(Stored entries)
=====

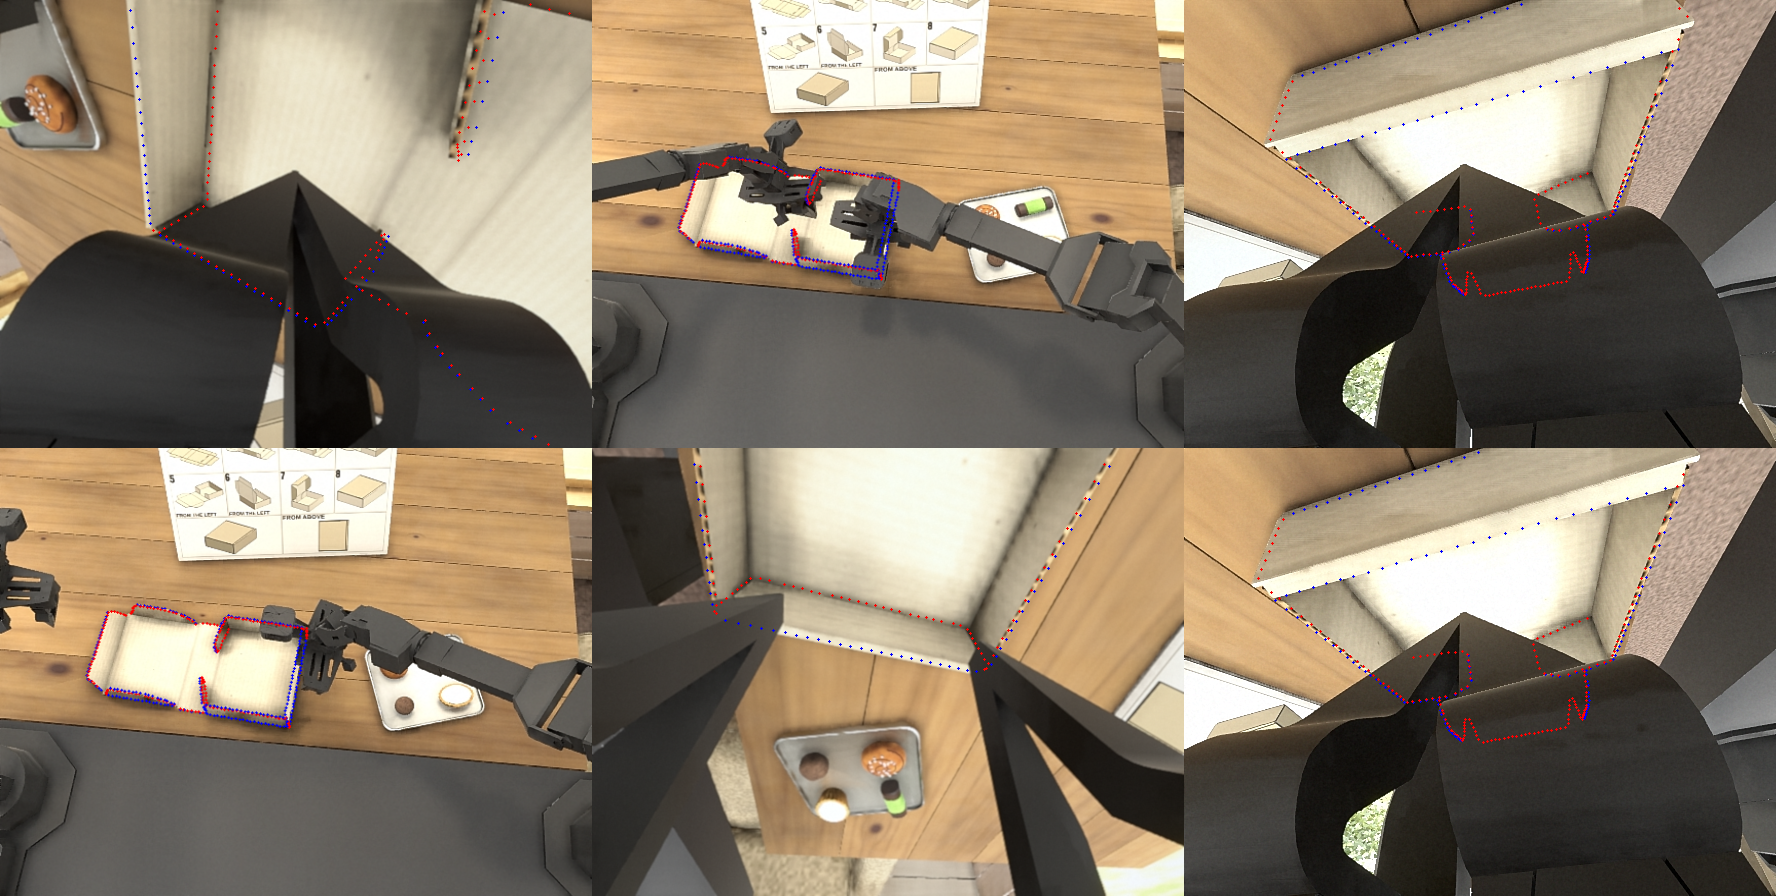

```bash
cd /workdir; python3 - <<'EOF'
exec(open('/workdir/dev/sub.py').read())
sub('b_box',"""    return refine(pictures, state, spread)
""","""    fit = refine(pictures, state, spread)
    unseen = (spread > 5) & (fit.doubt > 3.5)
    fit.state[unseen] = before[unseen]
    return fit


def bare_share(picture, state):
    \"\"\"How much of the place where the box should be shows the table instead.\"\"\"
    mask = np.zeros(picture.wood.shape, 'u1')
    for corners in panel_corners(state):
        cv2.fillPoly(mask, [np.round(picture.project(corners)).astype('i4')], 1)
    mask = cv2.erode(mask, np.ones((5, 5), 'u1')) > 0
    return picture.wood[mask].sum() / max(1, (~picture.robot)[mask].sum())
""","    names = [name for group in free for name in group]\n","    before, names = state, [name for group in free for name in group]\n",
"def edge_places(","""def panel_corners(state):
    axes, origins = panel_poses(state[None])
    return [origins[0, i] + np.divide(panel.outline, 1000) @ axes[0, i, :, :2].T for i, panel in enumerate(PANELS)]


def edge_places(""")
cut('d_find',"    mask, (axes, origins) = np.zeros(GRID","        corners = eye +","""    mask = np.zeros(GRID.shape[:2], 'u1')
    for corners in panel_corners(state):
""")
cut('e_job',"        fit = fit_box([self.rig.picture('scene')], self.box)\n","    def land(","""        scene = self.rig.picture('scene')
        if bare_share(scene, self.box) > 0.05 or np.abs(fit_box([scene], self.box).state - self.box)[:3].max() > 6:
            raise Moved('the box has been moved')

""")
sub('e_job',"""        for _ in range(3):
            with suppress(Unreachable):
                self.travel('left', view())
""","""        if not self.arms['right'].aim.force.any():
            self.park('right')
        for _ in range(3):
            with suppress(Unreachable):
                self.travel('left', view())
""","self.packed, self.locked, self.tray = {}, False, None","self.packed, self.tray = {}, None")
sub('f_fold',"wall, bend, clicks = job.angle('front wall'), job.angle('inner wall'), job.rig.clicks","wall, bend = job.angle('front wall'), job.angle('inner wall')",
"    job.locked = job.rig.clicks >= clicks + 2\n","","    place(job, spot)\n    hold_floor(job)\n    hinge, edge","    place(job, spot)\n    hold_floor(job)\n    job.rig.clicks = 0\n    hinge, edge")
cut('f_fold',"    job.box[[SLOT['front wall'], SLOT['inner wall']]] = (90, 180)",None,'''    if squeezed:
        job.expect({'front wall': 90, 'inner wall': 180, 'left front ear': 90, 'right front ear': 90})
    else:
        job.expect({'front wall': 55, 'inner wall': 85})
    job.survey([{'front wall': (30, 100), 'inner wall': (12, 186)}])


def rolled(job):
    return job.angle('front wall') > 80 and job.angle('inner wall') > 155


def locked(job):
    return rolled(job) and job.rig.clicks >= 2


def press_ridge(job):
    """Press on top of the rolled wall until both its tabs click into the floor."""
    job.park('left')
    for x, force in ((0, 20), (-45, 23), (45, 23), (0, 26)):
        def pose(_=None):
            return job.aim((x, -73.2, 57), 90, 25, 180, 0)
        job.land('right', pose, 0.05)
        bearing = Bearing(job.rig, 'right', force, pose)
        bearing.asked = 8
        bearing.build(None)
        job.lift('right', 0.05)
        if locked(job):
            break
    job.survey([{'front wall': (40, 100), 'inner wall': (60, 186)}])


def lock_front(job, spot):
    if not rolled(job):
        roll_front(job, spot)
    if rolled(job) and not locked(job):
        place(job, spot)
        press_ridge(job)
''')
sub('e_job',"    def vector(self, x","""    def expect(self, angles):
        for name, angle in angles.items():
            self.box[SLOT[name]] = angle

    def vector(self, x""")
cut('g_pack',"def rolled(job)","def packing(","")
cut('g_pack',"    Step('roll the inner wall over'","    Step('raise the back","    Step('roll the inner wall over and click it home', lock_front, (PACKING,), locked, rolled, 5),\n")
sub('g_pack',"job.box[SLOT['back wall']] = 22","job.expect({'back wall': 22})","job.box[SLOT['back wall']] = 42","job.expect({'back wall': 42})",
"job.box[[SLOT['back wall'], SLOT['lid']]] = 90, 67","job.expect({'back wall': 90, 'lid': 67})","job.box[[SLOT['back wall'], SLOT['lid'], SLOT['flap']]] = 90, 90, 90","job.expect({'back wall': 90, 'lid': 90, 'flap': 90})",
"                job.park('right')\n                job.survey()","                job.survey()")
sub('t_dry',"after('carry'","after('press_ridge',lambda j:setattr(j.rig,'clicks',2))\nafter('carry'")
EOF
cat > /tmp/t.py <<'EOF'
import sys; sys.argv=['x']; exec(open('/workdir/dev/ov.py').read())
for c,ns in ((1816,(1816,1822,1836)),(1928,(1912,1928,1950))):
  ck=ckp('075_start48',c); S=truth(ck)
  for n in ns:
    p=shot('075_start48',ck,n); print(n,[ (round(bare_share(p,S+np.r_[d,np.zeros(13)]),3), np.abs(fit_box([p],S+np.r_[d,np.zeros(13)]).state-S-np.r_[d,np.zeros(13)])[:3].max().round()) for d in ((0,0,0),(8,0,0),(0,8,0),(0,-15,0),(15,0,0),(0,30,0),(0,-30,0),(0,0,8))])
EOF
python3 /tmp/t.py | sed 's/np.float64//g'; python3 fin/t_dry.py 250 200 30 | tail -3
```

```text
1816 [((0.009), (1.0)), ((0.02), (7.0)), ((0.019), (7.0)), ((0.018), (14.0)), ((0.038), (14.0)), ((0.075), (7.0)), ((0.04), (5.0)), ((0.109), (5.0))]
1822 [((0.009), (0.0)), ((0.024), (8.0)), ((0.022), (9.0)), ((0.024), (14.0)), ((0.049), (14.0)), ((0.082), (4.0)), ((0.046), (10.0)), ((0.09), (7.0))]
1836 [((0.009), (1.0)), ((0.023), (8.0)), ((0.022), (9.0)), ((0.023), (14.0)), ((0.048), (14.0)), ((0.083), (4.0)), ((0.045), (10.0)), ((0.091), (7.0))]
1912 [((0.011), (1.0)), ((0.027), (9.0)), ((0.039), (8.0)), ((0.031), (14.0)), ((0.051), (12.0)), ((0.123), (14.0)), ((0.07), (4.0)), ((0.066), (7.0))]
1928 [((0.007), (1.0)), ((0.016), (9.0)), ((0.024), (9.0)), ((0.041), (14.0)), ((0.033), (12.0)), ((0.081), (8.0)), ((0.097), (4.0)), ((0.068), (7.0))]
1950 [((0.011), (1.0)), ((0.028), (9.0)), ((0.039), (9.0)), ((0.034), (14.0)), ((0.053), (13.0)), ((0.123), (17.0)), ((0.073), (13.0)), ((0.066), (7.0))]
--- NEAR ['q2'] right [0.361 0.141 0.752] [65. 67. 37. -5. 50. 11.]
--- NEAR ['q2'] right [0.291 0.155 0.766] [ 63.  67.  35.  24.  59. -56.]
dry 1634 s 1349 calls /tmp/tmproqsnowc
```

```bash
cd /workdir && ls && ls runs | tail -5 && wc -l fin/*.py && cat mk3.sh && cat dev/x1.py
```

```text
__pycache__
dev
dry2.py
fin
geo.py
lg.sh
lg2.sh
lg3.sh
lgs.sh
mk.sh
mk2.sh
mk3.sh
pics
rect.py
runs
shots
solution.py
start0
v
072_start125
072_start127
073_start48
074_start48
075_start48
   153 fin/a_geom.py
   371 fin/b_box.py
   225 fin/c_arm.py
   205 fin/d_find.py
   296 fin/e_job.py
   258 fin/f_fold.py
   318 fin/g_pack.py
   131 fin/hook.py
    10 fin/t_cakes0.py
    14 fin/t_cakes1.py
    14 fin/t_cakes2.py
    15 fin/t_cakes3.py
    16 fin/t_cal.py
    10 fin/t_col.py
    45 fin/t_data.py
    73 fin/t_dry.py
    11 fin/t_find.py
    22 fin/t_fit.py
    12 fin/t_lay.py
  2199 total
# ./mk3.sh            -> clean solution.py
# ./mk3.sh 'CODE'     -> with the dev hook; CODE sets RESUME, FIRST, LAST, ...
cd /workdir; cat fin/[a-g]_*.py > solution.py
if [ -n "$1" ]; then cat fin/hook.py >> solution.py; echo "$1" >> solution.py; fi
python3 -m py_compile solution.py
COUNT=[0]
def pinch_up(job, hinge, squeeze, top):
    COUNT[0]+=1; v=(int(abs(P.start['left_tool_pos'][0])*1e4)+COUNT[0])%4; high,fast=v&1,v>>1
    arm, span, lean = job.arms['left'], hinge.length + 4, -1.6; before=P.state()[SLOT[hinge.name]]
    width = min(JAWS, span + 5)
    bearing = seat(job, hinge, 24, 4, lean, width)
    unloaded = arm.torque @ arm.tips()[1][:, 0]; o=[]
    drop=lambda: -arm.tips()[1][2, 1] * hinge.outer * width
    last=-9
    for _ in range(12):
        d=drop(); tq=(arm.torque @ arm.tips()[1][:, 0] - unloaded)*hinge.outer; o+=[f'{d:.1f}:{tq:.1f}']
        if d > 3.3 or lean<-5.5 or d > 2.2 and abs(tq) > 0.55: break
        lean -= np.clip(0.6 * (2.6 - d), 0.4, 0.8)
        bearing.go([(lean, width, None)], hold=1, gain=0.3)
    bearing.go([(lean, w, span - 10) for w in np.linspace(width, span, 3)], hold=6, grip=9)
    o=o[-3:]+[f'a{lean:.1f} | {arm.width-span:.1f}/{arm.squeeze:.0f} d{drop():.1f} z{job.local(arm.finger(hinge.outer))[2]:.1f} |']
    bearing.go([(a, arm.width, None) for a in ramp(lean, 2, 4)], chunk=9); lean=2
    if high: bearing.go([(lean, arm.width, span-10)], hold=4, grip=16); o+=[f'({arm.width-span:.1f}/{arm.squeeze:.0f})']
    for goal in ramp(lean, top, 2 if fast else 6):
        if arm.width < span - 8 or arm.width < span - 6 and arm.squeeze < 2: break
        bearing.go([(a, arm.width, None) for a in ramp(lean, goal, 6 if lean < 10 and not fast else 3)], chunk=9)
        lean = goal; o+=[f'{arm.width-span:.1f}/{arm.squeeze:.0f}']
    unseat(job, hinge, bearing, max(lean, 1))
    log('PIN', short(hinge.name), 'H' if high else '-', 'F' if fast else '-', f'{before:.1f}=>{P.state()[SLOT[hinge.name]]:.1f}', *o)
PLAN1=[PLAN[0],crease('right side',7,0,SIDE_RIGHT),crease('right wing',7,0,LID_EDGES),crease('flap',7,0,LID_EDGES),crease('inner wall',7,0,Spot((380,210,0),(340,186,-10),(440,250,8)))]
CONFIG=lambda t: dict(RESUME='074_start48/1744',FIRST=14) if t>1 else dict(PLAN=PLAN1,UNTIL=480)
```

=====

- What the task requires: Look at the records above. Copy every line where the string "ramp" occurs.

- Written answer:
    bearing.go([(a, arm.width, None) for a in ramp(lean, 2, 4)], chunk=9); lean=2
    for goal in ramp(lean, top, 2 if fast else 6):
        bearing.go([(a, arm.width, None) for a in ramp(lean, goal, 6 if lean < 10 and not fast else 3)], chunk=9)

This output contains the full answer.